In Python, you loop 10,000 times. In Excel, you traditionally needed VBA. With the "new" Excel, we use Circular Iteration (enabled manually) or a simple Data Table.

We will use the iterative method as it is the most "new Excel" way to simulate a loop.

The Three Lessons I Learned

1. Backprop is just addition and multiplication. Excel has no autograd. Writing dLoss/dW = (Pred - True) * Input manually makes you realize that deep learning is simply weighted averages with memory.

2. Local minima are visible. In Python, loss curves are abstract plots. In Excel, you watch the "Loss" cell bounce up and down as you tap F9. You can see the model get stuck. You can see it escape. Network: 2 inputs, 3 hidden neurons, 1 output

3. Excel is the ultimate low-code ML platform.

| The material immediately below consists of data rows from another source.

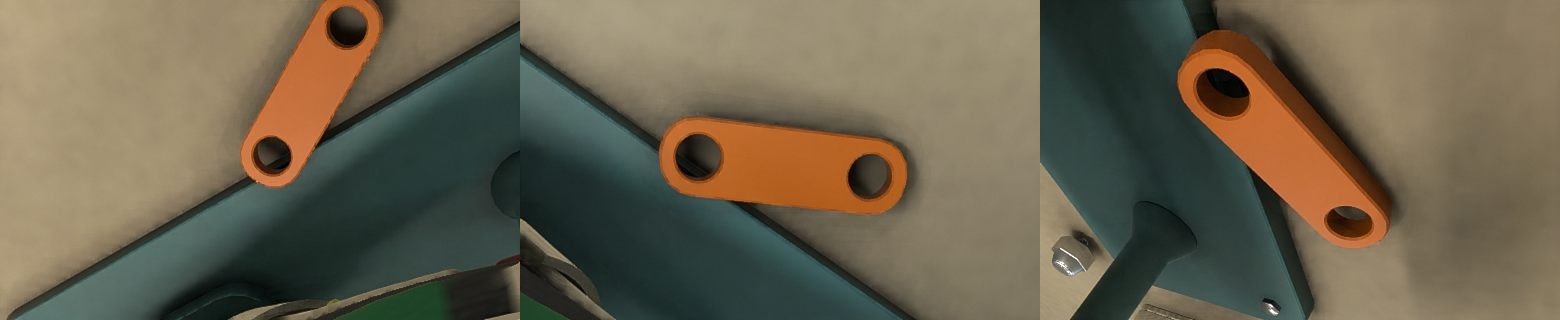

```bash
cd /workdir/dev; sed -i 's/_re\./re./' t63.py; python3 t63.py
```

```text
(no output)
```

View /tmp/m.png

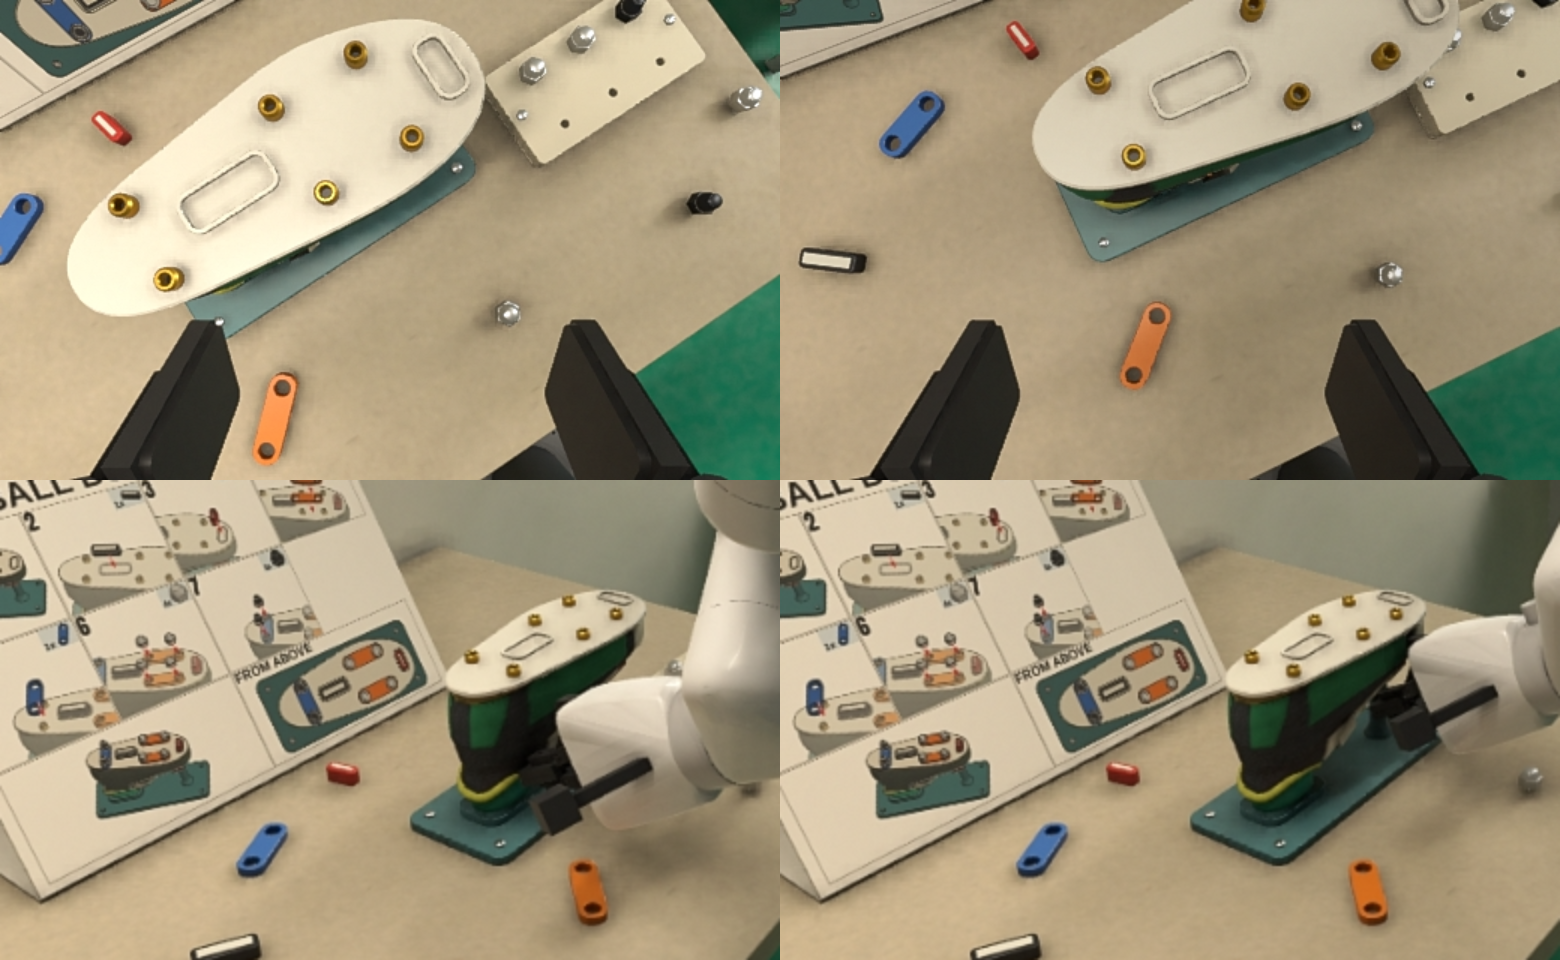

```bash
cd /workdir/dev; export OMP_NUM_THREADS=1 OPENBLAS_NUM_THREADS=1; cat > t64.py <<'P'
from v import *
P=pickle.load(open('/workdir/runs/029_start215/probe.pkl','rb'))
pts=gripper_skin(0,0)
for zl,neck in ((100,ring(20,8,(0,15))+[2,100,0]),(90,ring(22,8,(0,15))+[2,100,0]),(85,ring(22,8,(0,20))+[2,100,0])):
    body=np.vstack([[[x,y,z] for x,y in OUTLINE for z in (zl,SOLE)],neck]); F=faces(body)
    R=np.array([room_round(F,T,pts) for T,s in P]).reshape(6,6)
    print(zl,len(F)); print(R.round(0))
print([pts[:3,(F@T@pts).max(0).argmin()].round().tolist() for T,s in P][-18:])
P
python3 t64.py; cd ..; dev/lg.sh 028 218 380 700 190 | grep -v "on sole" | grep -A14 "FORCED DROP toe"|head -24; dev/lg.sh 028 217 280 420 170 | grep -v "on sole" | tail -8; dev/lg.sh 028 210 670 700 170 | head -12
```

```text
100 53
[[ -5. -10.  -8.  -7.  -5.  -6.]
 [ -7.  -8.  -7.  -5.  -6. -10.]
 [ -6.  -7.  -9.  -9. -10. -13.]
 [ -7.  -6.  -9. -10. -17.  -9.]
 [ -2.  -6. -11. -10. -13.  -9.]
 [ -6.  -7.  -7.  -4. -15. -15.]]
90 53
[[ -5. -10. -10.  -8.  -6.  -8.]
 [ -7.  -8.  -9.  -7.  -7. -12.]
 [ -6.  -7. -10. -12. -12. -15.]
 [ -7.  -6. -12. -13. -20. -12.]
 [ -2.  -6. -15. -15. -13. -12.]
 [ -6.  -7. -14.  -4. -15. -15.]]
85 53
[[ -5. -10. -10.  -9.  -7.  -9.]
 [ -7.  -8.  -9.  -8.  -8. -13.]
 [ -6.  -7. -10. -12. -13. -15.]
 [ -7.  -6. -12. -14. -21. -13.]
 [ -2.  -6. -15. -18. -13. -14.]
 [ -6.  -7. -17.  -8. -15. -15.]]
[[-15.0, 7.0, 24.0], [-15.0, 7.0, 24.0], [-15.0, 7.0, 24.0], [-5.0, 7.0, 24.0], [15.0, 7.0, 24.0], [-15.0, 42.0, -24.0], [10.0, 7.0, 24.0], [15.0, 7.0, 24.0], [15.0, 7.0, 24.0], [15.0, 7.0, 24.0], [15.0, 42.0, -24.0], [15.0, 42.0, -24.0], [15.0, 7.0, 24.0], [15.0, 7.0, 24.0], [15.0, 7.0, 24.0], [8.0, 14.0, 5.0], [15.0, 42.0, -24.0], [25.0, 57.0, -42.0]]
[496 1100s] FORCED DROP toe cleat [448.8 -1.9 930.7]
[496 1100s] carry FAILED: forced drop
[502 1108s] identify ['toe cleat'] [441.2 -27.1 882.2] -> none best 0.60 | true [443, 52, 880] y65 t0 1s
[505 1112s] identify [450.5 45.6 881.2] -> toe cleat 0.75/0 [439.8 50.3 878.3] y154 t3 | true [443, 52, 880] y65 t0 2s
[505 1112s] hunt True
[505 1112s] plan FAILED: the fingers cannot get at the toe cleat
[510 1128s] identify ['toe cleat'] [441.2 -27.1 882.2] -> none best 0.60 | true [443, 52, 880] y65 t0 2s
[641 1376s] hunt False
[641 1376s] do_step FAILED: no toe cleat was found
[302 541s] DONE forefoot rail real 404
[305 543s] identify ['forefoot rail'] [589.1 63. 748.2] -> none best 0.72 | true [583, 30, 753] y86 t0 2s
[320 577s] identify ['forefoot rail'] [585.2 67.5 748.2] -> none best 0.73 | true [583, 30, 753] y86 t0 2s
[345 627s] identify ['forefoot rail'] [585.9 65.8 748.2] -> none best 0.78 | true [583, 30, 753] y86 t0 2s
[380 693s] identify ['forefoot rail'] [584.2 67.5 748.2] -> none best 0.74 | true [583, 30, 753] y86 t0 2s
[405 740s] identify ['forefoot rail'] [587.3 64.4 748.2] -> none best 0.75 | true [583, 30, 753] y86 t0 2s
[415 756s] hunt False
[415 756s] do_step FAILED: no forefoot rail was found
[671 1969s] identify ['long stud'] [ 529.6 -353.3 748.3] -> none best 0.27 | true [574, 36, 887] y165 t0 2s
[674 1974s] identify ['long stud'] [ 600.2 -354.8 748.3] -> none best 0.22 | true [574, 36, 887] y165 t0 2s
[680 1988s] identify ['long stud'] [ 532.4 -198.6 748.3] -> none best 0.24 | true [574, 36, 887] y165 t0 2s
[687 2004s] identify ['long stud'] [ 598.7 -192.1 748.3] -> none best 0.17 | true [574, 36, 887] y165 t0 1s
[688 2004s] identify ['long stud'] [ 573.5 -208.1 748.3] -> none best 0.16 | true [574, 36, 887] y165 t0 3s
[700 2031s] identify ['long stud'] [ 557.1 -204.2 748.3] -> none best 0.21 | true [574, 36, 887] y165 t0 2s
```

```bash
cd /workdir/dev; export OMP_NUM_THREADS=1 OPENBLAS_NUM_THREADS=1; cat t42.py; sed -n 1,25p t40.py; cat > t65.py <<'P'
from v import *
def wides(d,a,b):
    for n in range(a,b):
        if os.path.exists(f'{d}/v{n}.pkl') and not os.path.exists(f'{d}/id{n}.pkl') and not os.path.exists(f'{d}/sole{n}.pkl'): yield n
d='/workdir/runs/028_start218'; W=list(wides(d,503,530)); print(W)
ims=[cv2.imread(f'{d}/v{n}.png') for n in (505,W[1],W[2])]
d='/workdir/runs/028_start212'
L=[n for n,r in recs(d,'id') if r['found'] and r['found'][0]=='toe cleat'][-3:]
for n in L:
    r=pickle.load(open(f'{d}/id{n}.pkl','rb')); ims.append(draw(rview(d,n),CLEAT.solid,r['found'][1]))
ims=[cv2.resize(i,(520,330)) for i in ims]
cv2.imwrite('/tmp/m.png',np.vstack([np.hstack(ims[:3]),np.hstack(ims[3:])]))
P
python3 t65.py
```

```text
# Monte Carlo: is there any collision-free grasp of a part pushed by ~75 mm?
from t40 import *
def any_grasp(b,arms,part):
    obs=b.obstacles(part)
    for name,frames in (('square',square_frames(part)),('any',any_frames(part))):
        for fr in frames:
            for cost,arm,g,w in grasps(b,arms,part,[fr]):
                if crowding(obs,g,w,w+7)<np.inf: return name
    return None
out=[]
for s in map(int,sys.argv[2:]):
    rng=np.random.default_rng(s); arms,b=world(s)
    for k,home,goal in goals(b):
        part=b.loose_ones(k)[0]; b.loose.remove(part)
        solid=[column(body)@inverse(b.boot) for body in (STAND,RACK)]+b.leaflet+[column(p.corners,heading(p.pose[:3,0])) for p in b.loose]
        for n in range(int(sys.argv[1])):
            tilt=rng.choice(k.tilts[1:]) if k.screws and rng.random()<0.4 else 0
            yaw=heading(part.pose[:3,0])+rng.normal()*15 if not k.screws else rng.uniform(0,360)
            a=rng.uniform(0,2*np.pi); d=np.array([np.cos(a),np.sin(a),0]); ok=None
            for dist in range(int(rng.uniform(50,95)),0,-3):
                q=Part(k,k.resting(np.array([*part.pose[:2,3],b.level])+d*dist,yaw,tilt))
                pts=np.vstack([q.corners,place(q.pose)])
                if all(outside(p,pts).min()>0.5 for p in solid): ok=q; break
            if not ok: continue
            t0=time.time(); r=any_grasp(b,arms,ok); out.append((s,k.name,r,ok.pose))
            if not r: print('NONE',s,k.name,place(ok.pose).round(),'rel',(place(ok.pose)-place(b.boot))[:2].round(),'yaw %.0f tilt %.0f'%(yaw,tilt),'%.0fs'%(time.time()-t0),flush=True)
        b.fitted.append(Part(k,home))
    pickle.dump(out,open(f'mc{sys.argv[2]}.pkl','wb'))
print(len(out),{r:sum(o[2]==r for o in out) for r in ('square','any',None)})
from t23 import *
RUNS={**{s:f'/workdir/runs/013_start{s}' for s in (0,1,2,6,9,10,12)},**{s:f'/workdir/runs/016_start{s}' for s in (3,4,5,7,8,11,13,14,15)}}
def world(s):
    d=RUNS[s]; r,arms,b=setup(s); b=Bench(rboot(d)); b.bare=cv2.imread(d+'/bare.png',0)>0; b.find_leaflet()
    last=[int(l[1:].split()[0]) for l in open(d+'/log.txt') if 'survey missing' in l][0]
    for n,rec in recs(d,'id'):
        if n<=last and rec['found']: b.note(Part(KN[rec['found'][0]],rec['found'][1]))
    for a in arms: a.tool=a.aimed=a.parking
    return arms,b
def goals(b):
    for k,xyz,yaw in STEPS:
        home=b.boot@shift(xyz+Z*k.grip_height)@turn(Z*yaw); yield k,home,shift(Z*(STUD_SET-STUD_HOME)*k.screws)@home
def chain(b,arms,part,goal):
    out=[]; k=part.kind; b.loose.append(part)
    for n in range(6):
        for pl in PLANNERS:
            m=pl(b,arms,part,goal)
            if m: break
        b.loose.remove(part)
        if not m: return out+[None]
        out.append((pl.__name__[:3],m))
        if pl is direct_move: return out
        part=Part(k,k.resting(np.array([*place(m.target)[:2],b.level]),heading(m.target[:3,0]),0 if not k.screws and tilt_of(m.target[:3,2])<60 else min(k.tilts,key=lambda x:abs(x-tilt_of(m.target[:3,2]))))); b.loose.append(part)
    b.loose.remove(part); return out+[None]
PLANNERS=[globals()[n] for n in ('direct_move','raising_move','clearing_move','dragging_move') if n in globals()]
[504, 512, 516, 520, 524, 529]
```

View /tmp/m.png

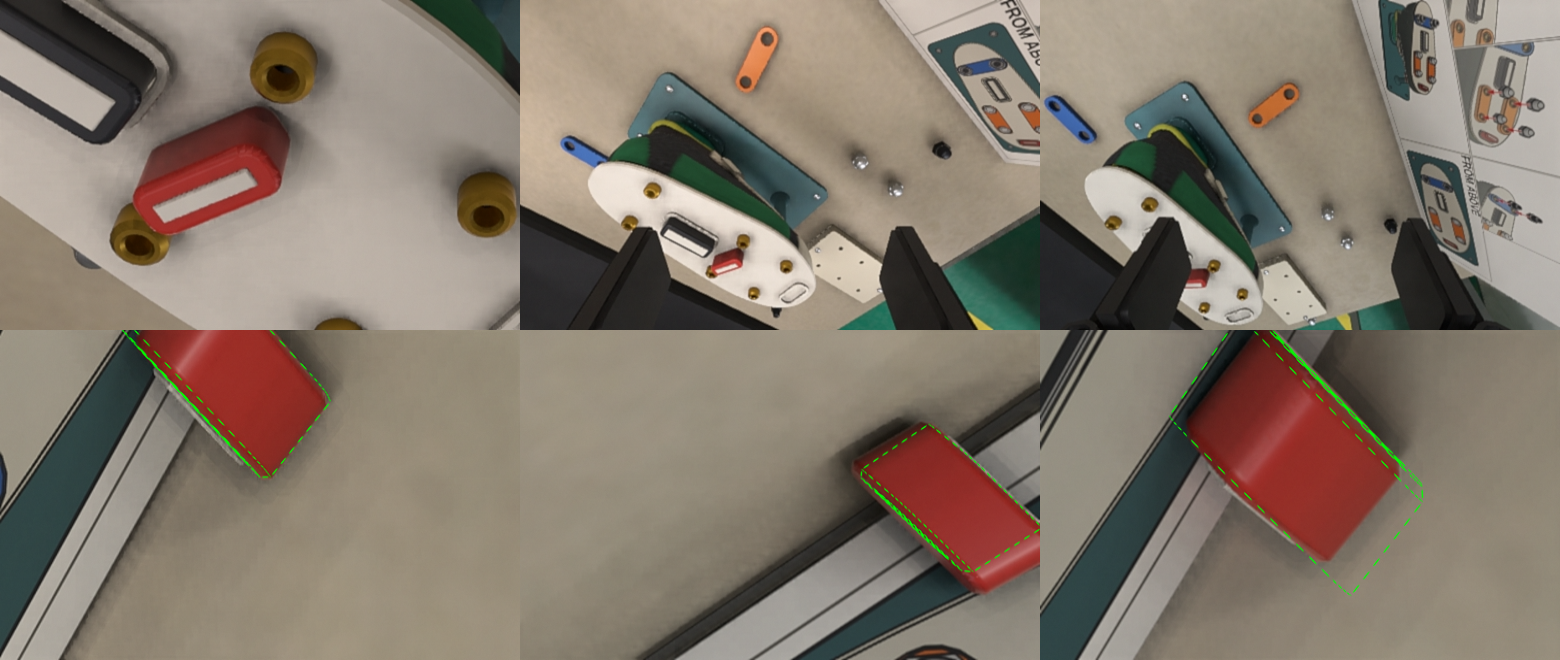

For a business analyst who cannot install Python, a simple logistic regression (1-neuron network) in Excel is incredibly powerful. Adding a hidden layer is overkill, but it proves that the barrier to AI is no longer code—it is understanding.

Step 2.1: Hidden Layer Linear Sum (Z1)

In cell F6 (using dynamic array multiplication MMULT): =MMULT(Input, W1) + B1 Result: A 1x4 array. The MMULT function is the native matrix multiplier.

Step 4: The "Learning" (Backpropagation)

This is where the magic happens. Standard Excel doesn't "learn" automatically; we must calculate the gradients (how much to change the weights) using formulas.

1. Calculate Error: $Target - Prediction$.
2. Calculate Derivatives: Use the chain rule to find out how much each weight contributed to the error.
   • Output Gradient: Prediction * (1 - Prediction) * Error
   • Hidden Gradient: Complex chain rule application involving output weights and hidden activation derivatives.

Error at hidden layer

delta_hidden = MMULT(delta_output, TRANSPOSE(W2)) * HiddenActivation * (1 - HiddenActivation)

Layout visually:

| | A | B | C | D | E | F | G | H | I | J | K | L | M | |-----|-----|-----|-----|-----|-----|-----|-----|-----|-----|-----|-----|-----|-----| | 1 | | A | B | Y | | W1 | | | b1 | | W2 | | b2 | | 2 | | | | | | col1| col2| | | | | | | | 3 | | 0 | 0 | 0 | | 0.5 | -0.6| | 0.1 | | 0.4 | | 0.2 | | 4 | | 0 | 1 | 1 | | 0.7 | 0.2 | | -0.2| | -0.3| | | | 5 | | 1 | 0 | 1 | | | | | | | | | | | 6 | | 1 | 1 | 0 | | | | | | | | | |

(Initial weights are small random numbers – you can type your own.)

Part 3: The Magic Trick – Backpropagation (The Learning)

This is where the "new" Excel shines. Backpropagation requires calculating the derivative of the error with respect to every weight. We do this using matrix calculus.